Russia’s Demands and Uncertainty Surrounding Black Sea Grain Agreement: The Impact on Global Food Supply

2023-07-15 20:25:55
Vladimir Putin (Sputnik/Gavriil Grigorov/Kremlin via REUTERS)

Moscow has stepped up its rhetoric, saying it will not extend the deal, which expires on Monday, unless its demands are met, including ensuring its own agricultural shipments do not face obstacles.

Russian President Vladimir Putin expressed in a telephone conversation with his South African counterpart, Cyril Ramaphosa, that he does not perceive that the conditions are met to extend the Black Sea grain agreement, which will expire in about 48 hours.

Moscow demands the end of restrictions on Russian exports of food and fertilizers, but this condition has not been met, the Kremlin has made known during a statement about the call published this Saturday and collected by the Russian agency TASS.

The current terms of the grain deal expire on Monday but the pact could also be provisionally suspended until Russia sees its terms met.

In contrast, the President of Turkey, Recep Tayyip Erdogan, had announced last Friday that Putin had agreed to extend the international agreement on the export of grain from Ukrainian ports a few days after it expired next Monday.

Shortly after, the Kremlin spokesman, Dimitri Peskov, has assured that for the moment Moscow has not yet ruled on the extension of the pact. “We have not made any statement in this regard,” he said, according to TASS.

The President of Turkey, Recep Tayyip Erdogan, had announced this Friday that Putin had agreed to extend the international agreement on the export of grain from Ukrainian ports (Sputnik/Vyacheslav Prokofyev/Pool via REUTERS)

Russia and Ukraine reached in July last year – with the mediation of Turkey and the UN – this agreement for the export of Ukrainian cereals and Russian agricultural products through the ports of the Black Sea and through the Bosphorus Strait.

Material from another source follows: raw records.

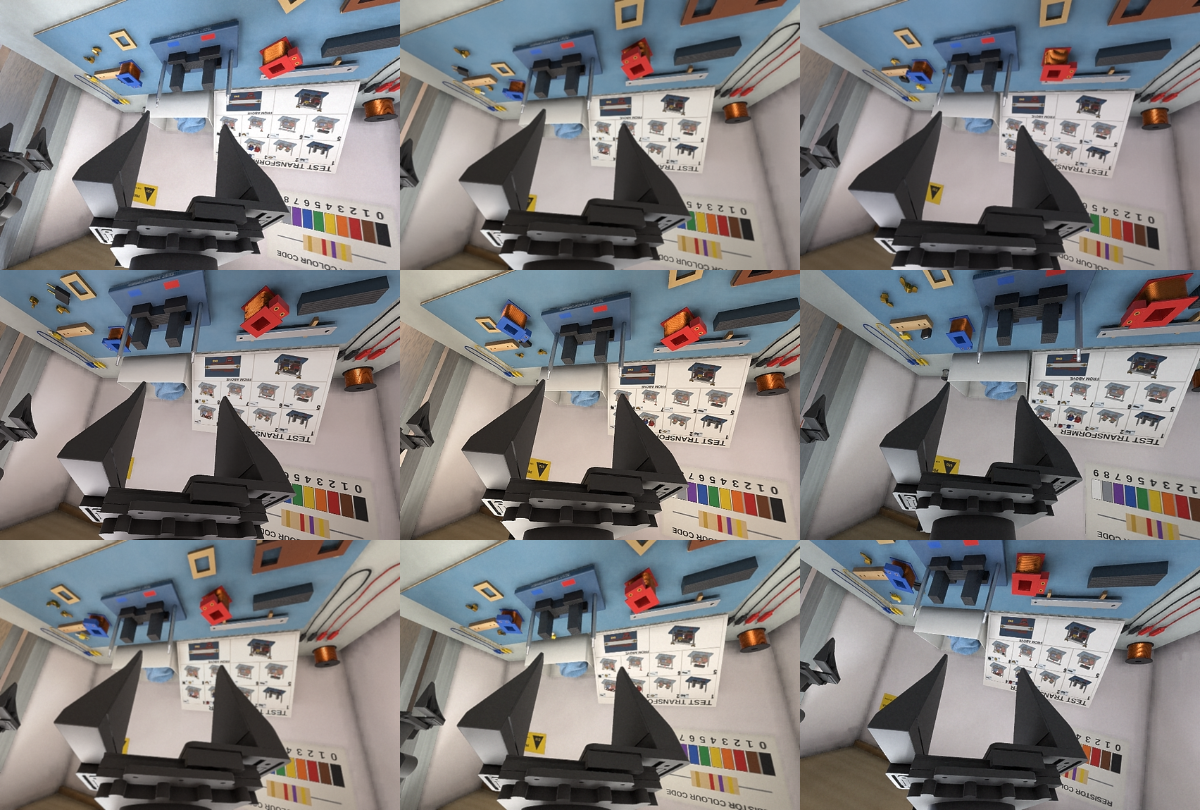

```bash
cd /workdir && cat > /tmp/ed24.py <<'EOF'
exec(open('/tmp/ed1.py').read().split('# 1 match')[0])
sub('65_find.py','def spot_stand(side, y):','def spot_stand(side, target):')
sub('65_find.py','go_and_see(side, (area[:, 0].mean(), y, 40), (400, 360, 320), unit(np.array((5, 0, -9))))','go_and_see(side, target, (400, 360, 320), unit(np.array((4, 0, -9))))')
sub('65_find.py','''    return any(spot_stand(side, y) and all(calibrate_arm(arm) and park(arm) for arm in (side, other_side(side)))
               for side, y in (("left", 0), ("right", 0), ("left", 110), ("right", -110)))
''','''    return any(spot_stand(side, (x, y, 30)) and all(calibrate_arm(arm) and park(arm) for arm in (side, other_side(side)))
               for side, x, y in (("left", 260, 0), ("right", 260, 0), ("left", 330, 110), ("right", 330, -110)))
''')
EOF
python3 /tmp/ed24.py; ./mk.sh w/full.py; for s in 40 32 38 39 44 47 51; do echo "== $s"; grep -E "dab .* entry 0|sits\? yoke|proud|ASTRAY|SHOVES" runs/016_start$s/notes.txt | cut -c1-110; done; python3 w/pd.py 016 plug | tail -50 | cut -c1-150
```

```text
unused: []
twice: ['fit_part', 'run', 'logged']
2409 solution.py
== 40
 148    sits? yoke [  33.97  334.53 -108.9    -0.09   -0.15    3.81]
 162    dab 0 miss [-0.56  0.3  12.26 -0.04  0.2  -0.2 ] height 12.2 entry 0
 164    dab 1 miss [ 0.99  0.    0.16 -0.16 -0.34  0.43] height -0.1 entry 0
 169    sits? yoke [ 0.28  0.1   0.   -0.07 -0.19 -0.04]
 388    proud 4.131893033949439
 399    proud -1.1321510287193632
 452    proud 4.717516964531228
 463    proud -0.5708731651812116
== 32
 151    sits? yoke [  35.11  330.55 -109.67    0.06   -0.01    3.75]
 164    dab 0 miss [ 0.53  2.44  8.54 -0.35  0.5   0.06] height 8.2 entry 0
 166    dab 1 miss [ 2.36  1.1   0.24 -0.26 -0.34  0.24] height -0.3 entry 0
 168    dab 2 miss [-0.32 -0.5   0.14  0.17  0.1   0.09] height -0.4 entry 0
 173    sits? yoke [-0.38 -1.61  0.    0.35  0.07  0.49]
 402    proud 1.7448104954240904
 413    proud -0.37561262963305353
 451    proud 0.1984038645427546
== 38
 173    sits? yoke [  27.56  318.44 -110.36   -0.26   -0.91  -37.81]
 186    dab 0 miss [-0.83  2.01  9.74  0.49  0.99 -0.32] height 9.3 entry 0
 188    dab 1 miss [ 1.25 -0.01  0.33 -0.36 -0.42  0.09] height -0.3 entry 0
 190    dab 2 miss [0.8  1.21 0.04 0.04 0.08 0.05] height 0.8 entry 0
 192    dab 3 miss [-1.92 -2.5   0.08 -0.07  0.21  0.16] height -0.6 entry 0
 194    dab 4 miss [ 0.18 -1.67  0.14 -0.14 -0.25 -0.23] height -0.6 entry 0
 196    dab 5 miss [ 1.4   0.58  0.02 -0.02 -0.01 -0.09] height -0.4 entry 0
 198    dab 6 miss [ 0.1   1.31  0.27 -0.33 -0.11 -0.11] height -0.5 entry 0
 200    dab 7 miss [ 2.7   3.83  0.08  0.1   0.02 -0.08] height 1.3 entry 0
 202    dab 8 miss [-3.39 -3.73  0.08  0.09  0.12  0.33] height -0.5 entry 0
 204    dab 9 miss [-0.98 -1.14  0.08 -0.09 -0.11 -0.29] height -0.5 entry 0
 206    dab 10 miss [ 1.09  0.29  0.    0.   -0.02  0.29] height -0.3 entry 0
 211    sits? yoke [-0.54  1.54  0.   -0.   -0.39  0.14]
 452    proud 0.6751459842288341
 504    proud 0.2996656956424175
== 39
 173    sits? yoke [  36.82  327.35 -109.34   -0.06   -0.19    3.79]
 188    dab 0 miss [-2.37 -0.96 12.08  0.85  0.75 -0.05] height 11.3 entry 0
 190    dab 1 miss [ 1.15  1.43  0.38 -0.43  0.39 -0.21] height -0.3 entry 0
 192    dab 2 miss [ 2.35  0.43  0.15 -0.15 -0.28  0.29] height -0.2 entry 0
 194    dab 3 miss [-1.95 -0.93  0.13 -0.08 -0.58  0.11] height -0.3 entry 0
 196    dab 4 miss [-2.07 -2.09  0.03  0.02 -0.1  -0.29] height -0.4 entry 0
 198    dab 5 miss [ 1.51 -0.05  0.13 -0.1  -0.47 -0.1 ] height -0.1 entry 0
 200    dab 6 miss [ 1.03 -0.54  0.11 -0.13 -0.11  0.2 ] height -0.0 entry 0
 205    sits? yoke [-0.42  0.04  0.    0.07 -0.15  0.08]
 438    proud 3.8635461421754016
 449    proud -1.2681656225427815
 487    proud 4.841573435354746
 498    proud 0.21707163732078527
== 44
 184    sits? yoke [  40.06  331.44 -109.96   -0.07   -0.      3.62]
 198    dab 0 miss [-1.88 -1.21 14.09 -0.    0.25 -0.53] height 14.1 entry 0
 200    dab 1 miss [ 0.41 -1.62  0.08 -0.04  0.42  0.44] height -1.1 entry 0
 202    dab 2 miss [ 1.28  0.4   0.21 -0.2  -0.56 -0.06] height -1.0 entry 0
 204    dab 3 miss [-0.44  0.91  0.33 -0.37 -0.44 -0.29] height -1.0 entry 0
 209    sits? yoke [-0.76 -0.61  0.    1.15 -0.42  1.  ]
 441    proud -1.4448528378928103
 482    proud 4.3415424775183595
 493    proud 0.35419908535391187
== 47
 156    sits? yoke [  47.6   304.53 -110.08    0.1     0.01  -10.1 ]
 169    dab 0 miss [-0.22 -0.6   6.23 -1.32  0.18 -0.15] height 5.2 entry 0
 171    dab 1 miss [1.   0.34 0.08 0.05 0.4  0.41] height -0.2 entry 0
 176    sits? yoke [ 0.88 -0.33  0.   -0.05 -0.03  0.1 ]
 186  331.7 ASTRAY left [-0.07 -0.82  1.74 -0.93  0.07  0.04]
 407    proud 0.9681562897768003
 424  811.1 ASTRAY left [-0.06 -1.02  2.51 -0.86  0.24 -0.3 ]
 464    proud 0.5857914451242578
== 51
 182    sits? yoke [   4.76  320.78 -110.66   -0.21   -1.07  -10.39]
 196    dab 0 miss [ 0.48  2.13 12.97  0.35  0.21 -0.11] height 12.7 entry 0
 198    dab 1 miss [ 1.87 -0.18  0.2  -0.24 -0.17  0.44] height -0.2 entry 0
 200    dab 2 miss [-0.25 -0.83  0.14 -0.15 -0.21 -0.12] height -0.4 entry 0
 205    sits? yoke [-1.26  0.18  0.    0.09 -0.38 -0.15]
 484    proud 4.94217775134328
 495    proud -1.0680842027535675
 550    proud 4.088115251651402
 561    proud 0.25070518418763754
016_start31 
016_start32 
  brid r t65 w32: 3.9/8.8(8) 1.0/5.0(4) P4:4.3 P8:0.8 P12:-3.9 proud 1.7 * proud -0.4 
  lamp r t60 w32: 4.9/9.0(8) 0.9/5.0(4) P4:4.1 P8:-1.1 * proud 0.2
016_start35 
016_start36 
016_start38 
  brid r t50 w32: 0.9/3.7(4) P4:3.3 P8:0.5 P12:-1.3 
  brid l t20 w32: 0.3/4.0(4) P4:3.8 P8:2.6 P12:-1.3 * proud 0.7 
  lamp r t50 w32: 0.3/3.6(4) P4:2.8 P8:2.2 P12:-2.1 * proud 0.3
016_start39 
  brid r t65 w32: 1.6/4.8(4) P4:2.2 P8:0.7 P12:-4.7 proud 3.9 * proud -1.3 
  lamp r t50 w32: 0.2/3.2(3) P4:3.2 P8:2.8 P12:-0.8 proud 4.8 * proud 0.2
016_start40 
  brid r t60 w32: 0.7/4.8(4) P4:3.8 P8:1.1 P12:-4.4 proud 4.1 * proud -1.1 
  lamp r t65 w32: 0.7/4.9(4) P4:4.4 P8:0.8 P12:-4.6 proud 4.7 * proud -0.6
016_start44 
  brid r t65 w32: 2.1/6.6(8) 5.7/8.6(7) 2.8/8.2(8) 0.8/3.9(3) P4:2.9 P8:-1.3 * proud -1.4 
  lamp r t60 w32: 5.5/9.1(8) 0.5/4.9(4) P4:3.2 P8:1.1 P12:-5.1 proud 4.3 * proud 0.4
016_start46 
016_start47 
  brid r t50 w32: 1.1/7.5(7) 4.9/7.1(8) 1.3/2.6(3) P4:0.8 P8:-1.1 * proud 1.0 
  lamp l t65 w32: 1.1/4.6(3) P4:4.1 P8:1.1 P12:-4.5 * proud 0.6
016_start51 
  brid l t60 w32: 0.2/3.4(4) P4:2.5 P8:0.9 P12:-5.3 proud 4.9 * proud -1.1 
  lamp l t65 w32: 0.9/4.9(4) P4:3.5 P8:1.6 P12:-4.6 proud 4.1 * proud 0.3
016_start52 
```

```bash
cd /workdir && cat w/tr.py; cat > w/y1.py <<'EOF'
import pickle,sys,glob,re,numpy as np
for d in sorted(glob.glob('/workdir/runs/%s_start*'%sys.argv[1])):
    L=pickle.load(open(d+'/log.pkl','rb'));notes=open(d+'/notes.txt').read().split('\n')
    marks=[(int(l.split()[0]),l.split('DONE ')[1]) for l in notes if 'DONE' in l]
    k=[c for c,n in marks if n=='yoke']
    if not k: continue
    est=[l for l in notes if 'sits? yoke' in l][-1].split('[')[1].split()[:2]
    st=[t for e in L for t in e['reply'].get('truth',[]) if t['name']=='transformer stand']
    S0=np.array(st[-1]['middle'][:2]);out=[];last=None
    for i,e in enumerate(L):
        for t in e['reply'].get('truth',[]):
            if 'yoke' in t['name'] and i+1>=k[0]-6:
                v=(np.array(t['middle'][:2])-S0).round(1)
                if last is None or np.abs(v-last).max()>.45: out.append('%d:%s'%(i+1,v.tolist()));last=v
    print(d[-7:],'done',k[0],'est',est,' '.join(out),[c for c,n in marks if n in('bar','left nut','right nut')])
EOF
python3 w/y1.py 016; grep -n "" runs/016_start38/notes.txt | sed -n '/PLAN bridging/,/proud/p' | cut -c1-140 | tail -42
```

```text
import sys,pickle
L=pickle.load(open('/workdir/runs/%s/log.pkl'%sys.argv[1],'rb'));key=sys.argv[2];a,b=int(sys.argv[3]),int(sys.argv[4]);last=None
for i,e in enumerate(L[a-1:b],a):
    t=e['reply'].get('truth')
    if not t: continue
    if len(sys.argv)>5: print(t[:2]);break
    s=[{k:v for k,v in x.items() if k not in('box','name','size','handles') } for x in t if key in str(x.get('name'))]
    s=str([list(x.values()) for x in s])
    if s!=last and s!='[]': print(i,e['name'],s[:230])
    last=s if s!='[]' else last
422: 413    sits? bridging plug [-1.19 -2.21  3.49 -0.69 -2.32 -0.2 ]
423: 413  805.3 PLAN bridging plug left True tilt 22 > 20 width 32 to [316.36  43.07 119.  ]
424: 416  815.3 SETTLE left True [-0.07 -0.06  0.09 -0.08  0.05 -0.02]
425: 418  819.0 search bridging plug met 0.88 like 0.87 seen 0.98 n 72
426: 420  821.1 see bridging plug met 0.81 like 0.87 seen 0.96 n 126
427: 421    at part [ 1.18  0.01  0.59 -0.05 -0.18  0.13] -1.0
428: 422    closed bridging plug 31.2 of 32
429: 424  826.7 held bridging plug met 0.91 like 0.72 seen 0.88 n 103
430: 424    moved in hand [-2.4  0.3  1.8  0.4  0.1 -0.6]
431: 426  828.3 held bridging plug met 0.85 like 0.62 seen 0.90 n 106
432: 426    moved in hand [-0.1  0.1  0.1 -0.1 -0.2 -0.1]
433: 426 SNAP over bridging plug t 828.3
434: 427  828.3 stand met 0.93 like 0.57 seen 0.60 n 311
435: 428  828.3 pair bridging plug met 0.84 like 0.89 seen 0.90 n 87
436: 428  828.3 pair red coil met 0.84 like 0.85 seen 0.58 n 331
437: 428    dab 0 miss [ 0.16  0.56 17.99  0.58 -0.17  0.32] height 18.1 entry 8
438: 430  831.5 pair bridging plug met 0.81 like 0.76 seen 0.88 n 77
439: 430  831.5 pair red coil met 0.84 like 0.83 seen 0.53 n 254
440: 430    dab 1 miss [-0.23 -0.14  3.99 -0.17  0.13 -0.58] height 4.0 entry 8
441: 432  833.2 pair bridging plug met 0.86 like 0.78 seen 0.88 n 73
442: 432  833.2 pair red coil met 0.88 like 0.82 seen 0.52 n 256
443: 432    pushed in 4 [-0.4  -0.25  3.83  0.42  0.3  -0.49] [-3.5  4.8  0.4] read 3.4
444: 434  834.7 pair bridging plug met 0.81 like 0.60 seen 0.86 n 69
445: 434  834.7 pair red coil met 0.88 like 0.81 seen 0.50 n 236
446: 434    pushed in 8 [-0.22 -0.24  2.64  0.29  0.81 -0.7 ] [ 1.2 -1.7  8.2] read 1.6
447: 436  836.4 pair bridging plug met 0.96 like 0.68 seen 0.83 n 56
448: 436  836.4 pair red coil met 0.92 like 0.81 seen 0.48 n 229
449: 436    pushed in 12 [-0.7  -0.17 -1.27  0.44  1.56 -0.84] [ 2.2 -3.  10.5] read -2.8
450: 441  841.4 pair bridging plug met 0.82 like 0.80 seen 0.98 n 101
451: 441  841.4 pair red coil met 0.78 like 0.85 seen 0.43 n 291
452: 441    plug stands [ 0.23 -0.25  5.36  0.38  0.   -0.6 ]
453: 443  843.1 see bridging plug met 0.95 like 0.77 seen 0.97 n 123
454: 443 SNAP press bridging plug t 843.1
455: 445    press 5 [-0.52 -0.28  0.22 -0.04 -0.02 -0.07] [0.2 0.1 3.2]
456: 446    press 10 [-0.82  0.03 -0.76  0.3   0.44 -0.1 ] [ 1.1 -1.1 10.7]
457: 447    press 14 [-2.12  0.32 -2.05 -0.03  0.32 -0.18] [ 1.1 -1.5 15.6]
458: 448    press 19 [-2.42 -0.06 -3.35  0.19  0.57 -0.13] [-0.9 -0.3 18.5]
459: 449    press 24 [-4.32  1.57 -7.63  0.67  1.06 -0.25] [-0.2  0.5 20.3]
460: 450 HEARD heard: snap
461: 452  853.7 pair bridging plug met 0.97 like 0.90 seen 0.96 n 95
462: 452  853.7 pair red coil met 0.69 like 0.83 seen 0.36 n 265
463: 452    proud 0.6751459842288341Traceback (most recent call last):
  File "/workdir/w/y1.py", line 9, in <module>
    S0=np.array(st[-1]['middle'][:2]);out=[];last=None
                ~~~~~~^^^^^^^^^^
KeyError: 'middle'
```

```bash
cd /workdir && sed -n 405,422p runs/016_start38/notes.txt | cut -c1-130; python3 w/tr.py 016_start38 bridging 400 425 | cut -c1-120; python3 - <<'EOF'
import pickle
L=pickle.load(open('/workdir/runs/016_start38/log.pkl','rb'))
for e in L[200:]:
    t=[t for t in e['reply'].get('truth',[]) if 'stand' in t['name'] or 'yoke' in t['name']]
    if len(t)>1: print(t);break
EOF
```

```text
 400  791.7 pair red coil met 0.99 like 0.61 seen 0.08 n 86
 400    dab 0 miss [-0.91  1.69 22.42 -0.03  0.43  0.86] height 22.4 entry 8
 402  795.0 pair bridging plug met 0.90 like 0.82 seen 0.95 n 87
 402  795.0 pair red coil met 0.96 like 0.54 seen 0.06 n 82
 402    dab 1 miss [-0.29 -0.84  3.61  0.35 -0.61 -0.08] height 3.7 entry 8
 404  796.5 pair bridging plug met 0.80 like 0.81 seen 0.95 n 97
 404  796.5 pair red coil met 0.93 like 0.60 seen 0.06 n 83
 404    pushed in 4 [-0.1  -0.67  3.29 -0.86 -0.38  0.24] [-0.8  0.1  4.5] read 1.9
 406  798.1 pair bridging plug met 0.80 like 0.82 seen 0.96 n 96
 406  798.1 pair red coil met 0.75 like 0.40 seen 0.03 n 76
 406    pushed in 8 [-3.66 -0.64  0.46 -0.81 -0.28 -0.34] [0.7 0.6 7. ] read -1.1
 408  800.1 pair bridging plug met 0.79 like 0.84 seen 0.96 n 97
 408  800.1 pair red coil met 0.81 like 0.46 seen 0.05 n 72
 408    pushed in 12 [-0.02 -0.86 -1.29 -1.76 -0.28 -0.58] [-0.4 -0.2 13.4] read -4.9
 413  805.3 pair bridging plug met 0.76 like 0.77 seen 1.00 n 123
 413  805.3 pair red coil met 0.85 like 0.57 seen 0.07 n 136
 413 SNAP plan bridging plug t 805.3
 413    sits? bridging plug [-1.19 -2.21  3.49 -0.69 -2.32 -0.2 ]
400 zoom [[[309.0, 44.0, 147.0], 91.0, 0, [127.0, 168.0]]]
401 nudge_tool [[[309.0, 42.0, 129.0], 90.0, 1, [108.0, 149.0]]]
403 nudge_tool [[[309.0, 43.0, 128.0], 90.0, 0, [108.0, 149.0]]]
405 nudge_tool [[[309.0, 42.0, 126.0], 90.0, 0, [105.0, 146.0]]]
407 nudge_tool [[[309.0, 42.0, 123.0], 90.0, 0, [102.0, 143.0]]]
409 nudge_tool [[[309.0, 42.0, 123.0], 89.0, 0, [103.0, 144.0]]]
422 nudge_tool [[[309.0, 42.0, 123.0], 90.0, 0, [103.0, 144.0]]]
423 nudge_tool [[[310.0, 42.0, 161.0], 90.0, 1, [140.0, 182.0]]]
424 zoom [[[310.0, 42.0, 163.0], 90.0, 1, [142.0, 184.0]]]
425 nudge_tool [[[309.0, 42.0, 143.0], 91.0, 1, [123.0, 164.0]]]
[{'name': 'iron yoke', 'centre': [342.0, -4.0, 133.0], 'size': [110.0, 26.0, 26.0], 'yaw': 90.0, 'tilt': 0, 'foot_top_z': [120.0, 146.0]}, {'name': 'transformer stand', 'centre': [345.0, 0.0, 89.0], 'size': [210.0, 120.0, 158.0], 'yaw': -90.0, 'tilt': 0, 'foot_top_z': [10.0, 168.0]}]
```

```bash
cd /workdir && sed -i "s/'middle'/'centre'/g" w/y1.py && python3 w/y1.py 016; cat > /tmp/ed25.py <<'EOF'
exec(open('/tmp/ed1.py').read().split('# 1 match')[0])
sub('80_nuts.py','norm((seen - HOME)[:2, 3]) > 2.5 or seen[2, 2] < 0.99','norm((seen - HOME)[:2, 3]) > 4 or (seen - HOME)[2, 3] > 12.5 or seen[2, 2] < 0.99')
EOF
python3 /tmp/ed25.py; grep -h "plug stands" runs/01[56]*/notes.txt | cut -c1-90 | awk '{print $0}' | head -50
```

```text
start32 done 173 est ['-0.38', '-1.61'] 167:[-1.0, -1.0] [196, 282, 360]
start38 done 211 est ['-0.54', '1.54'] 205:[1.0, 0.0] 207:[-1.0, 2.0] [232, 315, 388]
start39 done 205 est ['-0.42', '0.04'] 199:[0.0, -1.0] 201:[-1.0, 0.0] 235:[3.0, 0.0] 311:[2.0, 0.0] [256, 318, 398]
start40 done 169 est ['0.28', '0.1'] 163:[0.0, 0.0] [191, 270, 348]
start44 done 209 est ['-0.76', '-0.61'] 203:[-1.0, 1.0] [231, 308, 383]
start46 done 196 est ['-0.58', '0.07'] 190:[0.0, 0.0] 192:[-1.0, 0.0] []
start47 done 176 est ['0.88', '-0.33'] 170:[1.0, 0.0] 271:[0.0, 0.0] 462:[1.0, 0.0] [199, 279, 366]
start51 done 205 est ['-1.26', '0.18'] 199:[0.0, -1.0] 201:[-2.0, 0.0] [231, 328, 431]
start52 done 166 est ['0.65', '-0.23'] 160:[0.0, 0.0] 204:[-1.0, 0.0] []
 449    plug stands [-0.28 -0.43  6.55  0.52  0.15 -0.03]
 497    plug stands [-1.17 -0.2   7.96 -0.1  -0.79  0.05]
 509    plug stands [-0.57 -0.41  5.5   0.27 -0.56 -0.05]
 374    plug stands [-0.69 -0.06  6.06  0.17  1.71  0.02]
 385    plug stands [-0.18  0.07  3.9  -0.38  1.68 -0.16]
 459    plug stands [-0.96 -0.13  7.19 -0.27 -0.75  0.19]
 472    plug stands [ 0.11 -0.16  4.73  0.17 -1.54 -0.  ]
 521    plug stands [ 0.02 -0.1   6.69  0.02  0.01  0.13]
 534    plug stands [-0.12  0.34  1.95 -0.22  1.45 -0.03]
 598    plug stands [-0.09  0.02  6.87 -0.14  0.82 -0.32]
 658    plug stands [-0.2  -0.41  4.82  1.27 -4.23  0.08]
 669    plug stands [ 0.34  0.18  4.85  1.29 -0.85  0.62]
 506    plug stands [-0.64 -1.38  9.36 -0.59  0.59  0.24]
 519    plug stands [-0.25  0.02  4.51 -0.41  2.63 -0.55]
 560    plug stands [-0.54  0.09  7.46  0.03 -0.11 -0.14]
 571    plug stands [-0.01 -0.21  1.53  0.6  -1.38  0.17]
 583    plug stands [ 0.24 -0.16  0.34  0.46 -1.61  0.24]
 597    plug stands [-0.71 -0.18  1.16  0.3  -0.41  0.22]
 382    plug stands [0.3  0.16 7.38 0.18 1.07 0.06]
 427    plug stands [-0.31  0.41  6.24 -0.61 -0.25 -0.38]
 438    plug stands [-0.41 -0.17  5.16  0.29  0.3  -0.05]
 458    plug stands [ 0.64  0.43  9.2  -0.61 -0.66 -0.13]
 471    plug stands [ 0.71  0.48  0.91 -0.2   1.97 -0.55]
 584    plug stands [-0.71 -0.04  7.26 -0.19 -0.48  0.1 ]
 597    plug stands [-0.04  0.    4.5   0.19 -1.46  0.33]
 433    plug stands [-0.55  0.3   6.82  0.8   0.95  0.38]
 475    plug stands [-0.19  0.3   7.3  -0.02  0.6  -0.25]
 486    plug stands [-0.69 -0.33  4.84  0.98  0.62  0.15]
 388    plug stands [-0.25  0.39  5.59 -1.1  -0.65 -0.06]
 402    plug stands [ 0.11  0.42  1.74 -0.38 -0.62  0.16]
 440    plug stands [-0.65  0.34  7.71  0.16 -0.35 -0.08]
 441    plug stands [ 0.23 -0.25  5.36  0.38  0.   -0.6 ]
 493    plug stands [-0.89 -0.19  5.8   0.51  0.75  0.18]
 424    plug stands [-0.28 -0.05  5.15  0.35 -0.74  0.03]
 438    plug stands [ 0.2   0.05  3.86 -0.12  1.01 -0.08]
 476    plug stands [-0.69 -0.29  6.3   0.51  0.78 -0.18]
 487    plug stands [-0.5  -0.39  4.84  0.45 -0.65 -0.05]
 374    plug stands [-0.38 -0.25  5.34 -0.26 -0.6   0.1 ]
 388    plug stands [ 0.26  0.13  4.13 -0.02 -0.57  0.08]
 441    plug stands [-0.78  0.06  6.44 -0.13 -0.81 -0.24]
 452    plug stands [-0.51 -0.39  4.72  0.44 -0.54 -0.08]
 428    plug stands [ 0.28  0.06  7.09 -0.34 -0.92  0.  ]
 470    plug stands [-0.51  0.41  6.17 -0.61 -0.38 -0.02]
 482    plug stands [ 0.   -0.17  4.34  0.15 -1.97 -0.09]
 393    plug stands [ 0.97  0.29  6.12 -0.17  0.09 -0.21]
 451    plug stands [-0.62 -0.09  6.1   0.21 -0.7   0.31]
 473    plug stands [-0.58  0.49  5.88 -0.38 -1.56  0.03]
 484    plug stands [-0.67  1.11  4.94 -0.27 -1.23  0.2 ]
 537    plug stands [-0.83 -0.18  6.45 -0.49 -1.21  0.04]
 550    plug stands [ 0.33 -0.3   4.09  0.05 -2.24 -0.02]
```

The agreement, an indirect pact between the two countries, is considered one of the greatest diplomatic triumphs since the start of the conflict and key in the delivery of humanitarian aid to countries in need in Africa and Southeast Asia.

During the call initiated by Ramaphosa, Putin also assured that the main objective of the agreement, to supply African nations in need, had also not been met.

The punitive measures targeting the state-owned Russian Agricultural Bank mean that Russia cannot export its own grain and fertilizer to the desired extent.

The Istanbul Joint Coordination Center that oversees the terms of the agreement has made it known on Saturday, in this regard, that the export of Russian ammonia fertilizers as part of the agreement has not yet occurred.

“The initiative also contemplates the export of fertilizers, including ammonia. There were no such exports under the initiative. The export of ammonia fertilizers under the deal depends on the resumption of operation of the pipeline from the Russian city of Tolyatti to the Ukrainian port of Yuzhne. The pipeline was damaged on June 5, its current status is unknown,” according to the statement.

The Black Sea Grains Initiative has allowed 32.8 million metric tons (36.2 million tons) of food to be exported from Ukraine since last August, more than half to developing countries, including those receiving assistance from the Program Food World.

Máximo Torero, chief economist at the Food and Agriculture Organization of the United Nations, affirms that if the agreement is not renewed, “there will certainly be a new spike” in food prices. “How long that rally lasts will depend a lot on how markets respond.”

The International Rescue Committee calls the grain deal a “lifeline for the 79 countries and 349 million people on the front lines of food insecurity.”

East Africa, for example, has suffered from severe droughts and floods that have destroyed the crops of 2.2 million people who depend on agriculture for their livelihoods, according to Shashwat Saraf, the group’s regional emergencies director for East Africa.

“It is critical that the agreement be extended into the longer term to create some predictability and stability,” he said in a statement.

Countries reliant on importing food from Lebanon to Egypt would have to look for suppliers outside the Black Sea region, raising costs further away, analysts say.

That would compound the costs for countries that have also seen their currencies weaken and debt levels rise because they pay for food shipments in dollars.

For low-income countries and people, food “will become less affordable” if the grain deal is not renewed, World Food Program chief economist Arif Husain told reporters.